BACKLOG.md vs GitHub Projects: when a plain file beats a board
GitHub Projects is powerful. A BACKLOG.md file in your repo is portable, diffable, and readable by every tool and every AI agent. Here is when each one wins.
GitHub Projects is a proper product management surface. Custom fields, saved views, roadmaps, automation, the whole thing. BACKLOG.md is a text file at the root of your repo.
Those are not the same tool, and the choice matters more than it looks. Here is how they compare on the things that decide day-to-day work.
Source of truth
GitHub Projects stores items in GitHub's database. You reach them through the web UI, the GraphQL API, or a few third-party clients. If GitHub is down, or you move to a different host, or you want to grep your backlog from a shell, the data is not where your code is.
BACKLOG.md sits next to your code. It travels with the repo, ships in every clone, opens in every editor, and diffs in every pull request. When a teammate asks "what were we going to do about that Safari bug", the answer is grep -n Safari BACKLOG.md.

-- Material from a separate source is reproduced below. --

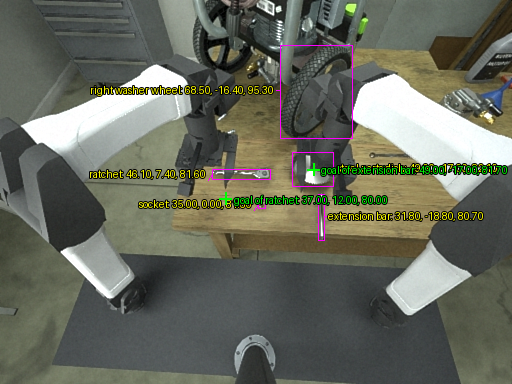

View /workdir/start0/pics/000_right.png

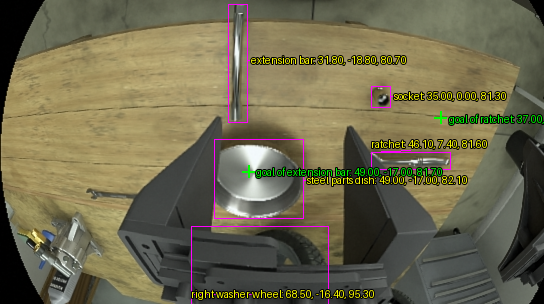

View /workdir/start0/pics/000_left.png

For teams whose real source of truth is the codebase, a file beside the code is a better fit than rows in someone else's database.
Editing friction
GitHub Projects is designed for adding items one at a time. Great for a product manager working through a triage session. Rough for a developer who wants to knock out five status updates between compiles.
A markdown file opens instantly, edits with the same muscle memory as any other file, and commits with the change that closed the item. No context switch, no separate tab, no waiting on a spreadsheet-style UI to hydrate.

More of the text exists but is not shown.